From Haiti to Canada – Michaëlle Jean: A Viceroy from the Caribbean

mjThe world over, Canada enjoys a reputation as a country most welcoming to immigrants. Newcomers are not just welcomed with open arms; they are also cordially invited to actively participate in the life of the nation. Canadians thoroughly enjoy welcoming immigrants to their vast and often frozen land. Their warmth knows no equal.

Fully 20% of Canada’s population – or some 6.8 million new or aspiring Canadians – is foreign-born. That, however, does not keep them from claiming the highest offices in the land. It was thus that between 2005 and 2010, Haiti-born Michaëlle Jean served as Canada’s 27th governor general – the federal vice-regal representative serving at Her Majesty’s pleasure, the majesty in this case being the Canadian monarch Queen Elizabeth II residing in Buckingham Palace, London.

Michaëlle Jean was born in Port-au-Prince, Haiti in 1957 to a school teacher and his wife. In order to avoid her having to swear allegiance to then-dictator François Duvalier, as all Haitian school children at the time were expected to do, Michaëlle’s parents opted to home school their daughter. After Jean’s father was arrested and tortured by the dreaded Tonton Macoute secret police, the family decided to flee the country arriving in Canada in 1967 as political refugees.

In her new country, Michaëlle Jean grew up to become a journalist, television presenter, and filmmaker. She made news as the first person of Caribbean descent to present a newscast on French-Canadian television. Before long, Michaëlle Jean had become a fixture on national TV and an accomplished filmmaker. Her 2004 documentary film Haiti in All Our Dreams received wide acclaim and a number of prestigious awards.

In August 2005 it pleased the Queen, and most Canadians as well, to appoint Michaëlle Jean as governor general of Canada upon the recommendation of Prime-Minister Paul Martin who said of her: “She is a woman of talent and achievement. Her personal story is nothing short of extraordinary. And extraordinary is precisely what we seek in a governor general who, after all, must represent all of Canada to all Canadians and to the rest of the world as well.”

Michaëlle Jean was an instant hit with the public. She toured the country extensively and, more surprisingly, took a keen interest in her military duties as acting commander-in-chief of Canadian forces. She visited France for the 90th anniversary of the Battle of Vimy Ridge and insisted with the prime-minister on being allowed to visit the Canadian troops in Afghanistan brushing aside security concerns.

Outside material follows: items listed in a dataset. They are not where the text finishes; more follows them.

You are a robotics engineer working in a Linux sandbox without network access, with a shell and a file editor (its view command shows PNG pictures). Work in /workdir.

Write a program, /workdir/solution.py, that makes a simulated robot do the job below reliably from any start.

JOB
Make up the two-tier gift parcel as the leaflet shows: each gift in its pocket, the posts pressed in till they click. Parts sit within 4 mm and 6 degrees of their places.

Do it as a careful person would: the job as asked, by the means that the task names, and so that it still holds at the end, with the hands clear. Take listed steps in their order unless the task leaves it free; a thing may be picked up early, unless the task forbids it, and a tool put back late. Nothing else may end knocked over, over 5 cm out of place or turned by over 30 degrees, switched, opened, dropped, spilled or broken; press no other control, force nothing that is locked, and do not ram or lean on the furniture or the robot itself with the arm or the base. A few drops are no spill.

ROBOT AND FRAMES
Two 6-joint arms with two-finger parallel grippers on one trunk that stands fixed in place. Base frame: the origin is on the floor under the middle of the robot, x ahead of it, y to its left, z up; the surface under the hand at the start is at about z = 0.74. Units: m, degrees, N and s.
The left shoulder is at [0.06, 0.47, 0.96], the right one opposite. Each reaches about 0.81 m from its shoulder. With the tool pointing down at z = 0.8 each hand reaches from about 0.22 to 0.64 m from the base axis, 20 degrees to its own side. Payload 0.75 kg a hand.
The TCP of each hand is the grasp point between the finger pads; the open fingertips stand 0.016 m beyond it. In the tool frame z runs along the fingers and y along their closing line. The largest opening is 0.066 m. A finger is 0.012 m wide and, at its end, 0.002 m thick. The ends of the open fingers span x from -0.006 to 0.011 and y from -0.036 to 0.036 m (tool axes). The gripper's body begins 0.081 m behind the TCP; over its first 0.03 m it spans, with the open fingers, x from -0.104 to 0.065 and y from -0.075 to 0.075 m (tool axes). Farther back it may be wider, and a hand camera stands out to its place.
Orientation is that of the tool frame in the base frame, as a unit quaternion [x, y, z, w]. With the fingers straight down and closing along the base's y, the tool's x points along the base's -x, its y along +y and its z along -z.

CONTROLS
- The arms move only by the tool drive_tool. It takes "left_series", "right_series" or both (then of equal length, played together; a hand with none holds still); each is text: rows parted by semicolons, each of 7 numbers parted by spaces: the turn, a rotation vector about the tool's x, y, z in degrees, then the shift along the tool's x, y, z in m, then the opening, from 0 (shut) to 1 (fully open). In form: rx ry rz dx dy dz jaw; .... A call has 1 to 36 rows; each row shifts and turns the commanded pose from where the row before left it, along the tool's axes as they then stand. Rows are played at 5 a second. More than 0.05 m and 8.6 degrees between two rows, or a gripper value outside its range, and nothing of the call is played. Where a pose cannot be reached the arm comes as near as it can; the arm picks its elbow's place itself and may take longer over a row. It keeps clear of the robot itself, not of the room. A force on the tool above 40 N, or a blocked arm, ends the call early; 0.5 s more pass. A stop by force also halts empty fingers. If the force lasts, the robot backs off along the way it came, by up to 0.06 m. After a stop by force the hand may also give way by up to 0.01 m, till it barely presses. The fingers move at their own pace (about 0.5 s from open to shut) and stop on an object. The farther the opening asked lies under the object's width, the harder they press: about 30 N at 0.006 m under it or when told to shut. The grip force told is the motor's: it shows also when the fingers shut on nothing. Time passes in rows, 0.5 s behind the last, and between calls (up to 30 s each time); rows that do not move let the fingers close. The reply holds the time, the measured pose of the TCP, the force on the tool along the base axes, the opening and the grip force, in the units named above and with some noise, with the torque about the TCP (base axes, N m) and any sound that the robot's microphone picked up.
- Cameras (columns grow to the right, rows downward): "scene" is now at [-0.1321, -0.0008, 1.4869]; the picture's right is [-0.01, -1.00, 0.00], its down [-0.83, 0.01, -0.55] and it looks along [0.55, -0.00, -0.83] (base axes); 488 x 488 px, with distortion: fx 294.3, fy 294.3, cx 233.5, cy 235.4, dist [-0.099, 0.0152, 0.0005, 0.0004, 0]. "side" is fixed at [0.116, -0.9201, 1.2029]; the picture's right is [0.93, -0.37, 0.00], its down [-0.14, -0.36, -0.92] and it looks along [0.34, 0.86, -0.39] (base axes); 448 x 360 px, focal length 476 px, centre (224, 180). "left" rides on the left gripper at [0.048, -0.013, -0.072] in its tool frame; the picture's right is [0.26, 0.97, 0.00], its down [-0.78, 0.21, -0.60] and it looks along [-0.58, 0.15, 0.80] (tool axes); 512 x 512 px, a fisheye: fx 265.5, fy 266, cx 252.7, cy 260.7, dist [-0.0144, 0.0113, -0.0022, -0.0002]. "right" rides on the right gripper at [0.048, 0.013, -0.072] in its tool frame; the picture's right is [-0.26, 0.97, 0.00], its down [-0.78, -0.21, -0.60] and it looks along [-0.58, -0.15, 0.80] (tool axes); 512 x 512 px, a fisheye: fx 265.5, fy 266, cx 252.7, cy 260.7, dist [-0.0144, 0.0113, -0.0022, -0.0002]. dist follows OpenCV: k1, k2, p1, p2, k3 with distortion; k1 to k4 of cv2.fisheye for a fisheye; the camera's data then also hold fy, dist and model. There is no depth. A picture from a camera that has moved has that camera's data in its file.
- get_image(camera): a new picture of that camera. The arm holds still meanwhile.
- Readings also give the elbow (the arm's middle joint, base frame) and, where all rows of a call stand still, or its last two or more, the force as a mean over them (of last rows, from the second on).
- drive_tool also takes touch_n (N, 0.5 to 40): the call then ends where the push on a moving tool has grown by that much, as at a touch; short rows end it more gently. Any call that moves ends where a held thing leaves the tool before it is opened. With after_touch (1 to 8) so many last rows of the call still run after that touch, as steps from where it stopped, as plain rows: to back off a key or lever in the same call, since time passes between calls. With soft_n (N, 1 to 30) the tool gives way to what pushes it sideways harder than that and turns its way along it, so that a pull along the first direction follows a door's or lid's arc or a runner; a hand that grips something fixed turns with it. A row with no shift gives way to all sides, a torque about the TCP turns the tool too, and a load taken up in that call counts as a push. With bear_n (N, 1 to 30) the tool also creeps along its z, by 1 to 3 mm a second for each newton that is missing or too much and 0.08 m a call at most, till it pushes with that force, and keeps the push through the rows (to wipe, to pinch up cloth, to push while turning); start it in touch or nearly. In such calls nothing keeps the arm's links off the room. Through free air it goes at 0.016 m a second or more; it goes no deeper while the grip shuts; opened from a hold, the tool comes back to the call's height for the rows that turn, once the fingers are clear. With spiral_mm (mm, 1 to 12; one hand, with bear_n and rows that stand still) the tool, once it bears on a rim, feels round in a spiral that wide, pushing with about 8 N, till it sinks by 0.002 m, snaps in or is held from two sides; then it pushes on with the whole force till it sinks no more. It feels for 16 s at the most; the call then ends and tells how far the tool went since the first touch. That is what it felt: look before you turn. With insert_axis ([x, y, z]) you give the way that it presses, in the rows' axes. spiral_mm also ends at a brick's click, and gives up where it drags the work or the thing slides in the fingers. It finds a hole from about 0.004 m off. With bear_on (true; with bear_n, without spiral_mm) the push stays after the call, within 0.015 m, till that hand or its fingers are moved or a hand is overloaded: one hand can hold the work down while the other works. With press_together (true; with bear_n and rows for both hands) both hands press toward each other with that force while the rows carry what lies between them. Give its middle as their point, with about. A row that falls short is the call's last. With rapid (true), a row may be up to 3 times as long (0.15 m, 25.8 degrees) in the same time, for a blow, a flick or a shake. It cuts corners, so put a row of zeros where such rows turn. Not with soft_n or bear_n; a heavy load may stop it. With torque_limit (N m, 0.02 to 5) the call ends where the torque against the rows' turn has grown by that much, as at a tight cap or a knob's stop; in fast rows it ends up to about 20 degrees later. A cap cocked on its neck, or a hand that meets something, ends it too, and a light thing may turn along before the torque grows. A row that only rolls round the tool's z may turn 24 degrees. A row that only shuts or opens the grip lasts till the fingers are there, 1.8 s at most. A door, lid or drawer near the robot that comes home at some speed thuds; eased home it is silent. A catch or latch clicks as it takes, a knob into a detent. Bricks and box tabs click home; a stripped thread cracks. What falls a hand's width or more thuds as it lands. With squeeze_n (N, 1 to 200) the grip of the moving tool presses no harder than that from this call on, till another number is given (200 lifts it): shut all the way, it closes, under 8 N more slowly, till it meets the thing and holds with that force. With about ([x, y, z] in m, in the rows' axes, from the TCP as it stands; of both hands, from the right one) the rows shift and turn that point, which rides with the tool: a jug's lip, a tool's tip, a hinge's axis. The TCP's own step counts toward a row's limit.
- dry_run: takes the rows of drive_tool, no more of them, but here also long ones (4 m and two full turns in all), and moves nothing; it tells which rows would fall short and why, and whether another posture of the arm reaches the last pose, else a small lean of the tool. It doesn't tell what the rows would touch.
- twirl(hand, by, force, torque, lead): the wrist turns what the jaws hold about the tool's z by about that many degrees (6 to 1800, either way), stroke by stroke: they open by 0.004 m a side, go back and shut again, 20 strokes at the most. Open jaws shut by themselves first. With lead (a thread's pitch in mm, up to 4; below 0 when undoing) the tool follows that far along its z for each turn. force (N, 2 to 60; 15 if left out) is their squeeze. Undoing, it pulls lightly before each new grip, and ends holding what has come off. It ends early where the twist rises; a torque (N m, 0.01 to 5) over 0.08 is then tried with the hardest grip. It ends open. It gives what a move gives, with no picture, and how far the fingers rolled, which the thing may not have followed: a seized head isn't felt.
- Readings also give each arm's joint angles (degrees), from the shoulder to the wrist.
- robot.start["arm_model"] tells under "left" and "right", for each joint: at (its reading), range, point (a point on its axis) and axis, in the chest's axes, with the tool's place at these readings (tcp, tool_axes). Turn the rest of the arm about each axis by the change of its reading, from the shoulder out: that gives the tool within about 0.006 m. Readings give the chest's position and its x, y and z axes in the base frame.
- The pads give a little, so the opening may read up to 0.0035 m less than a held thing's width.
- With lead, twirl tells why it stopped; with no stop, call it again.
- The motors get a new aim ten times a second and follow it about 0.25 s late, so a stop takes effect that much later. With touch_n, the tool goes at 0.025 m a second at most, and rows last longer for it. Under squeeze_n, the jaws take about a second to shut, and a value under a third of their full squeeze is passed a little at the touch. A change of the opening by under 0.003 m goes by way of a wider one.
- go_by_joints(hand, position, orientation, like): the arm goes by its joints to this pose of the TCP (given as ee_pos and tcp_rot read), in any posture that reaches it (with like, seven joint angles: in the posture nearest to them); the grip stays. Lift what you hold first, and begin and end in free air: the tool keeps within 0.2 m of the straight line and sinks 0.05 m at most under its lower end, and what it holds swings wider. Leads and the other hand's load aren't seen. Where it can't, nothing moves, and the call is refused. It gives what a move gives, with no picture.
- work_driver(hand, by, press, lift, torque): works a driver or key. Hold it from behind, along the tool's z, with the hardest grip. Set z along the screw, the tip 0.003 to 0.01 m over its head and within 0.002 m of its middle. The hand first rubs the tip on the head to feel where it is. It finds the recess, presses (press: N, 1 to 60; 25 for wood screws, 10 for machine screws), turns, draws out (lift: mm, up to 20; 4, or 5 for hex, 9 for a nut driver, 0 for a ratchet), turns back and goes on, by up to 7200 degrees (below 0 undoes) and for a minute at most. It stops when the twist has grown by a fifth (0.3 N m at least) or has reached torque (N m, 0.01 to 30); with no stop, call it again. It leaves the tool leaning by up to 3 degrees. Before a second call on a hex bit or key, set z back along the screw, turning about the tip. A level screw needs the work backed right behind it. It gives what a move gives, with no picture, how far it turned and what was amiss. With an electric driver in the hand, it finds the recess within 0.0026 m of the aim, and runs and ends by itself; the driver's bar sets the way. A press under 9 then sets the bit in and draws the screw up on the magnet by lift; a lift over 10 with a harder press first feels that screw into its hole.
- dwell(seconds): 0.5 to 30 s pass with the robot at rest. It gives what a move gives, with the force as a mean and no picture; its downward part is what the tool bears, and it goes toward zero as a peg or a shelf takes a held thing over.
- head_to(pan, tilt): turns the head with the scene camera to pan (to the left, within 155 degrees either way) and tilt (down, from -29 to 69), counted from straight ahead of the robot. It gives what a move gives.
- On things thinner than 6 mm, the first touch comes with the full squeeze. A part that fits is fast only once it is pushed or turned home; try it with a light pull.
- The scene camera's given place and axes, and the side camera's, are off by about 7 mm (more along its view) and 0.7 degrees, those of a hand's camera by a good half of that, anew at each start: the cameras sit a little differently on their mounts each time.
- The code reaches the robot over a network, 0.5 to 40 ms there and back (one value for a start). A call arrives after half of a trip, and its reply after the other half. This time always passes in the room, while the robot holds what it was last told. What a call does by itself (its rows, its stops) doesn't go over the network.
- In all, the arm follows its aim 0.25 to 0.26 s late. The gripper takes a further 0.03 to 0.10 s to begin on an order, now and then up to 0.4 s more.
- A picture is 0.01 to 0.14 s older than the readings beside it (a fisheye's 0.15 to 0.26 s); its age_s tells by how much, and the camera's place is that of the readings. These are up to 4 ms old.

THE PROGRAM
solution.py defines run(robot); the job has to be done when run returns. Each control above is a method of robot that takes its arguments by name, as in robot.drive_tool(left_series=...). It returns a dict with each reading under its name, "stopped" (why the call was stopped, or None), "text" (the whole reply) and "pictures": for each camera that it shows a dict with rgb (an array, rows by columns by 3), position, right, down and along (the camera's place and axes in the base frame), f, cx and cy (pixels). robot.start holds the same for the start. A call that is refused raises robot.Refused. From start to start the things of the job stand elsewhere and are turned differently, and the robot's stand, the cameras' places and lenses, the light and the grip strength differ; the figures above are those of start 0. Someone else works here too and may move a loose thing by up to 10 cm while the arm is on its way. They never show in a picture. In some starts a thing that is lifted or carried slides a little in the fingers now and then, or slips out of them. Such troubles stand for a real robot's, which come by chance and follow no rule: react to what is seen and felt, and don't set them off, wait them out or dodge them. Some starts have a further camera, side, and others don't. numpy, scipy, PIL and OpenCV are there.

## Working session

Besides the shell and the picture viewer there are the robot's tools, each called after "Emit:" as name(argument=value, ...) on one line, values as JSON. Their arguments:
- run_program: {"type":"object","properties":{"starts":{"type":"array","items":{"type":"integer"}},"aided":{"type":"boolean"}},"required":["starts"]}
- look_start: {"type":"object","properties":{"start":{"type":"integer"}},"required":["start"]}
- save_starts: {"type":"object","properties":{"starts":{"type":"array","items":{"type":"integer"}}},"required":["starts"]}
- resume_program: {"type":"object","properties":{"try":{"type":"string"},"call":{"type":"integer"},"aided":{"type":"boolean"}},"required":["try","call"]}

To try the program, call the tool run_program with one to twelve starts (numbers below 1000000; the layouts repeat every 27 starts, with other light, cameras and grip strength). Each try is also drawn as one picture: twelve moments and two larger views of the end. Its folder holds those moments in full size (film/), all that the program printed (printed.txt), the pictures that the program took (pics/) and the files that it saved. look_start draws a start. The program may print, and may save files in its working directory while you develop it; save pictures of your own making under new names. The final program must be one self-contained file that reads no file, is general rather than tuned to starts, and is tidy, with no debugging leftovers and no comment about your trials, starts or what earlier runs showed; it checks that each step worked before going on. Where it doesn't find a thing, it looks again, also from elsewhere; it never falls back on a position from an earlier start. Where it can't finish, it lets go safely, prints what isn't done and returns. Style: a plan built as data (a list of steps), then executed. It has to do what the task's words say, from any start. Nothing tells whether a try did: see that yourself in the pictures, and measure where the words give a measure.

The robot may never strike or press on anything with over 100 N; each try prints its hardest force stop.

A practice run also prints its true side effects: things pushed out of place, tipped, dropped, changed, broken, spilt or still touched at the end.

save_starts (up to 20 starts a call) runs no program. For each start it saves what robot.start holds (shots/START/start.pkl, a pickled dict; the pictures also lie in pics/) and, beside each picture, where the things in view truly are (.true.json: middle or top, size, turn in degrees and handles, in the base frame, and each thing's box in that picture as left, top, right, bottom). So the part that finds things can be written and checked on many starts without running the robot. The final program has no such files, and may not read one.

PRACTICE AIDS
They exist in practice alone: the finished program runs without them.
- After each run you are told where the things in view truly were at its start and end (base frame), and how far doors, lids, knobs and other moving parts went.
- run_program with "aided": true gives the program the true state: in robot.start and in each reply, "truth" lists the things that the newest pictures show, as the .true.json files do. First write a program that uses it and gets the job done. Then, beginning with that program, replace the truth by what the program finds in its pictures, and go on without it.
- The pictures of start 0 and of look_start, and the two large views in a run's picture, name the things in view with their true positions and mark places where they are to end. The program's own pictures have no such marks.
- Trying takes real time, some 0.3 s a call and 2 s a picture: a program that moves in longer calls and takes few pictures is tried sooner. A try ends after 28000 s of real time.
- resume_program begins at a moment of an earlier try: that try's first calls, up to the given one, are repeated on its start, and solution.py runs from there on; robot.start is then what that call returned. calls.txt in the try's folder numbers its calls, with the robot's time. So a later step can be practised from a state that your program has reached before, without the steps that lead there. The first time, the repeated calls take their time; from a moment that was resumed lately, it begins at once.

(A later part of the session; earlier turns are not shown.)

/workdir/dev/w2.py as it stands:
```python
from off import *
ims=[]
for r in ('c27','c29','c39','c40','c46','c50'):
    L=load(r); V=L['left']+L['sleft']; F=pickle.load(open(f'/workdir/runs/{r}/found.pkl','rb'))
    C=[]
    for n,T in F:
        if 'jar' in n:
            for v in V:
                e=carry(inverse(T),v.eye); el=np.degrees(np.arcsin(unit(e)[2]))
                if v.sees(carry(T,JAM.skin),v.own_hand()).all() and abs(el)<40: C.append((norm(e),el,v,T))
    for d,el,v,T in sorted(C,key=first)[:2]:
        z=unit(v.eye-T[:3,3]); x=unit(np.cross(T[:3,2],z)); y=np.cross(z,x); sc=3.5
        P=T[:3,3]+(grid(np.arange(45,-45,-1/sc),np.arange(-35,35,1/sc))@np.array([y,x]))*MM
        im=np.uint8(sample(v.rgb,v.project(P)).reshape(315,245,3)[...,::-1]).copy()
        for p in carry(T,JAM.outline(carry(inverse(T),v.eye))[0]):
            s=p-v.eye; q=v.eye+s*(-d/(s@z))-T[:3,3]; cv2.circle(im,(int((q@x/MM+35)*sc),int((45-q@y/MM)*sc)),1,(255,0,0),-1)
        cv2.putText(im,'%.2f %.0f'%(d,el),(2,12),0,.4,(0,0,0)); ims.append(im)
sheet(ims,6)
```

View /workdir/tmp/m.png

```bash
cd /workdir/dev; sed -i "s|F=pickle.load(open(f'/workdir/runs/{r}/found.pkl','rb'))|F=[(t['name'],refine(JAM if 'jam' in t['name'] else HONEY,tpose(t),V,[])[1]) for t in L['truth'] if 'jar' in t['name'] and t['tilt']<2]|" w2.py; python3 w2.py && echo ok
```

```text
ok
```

Michaëlle Jean stepped down after five years as tradition demanded, notwithstanding calls by both the public and politicians for an extension of her unofficial term. At the time of her departure from office, Michaëlle Jean enjoyed an approval rating of well over 60%. During her time as governor general, she showed by doing and being that all newcomers to Canada are free to dream and work towards the highest goals attainable.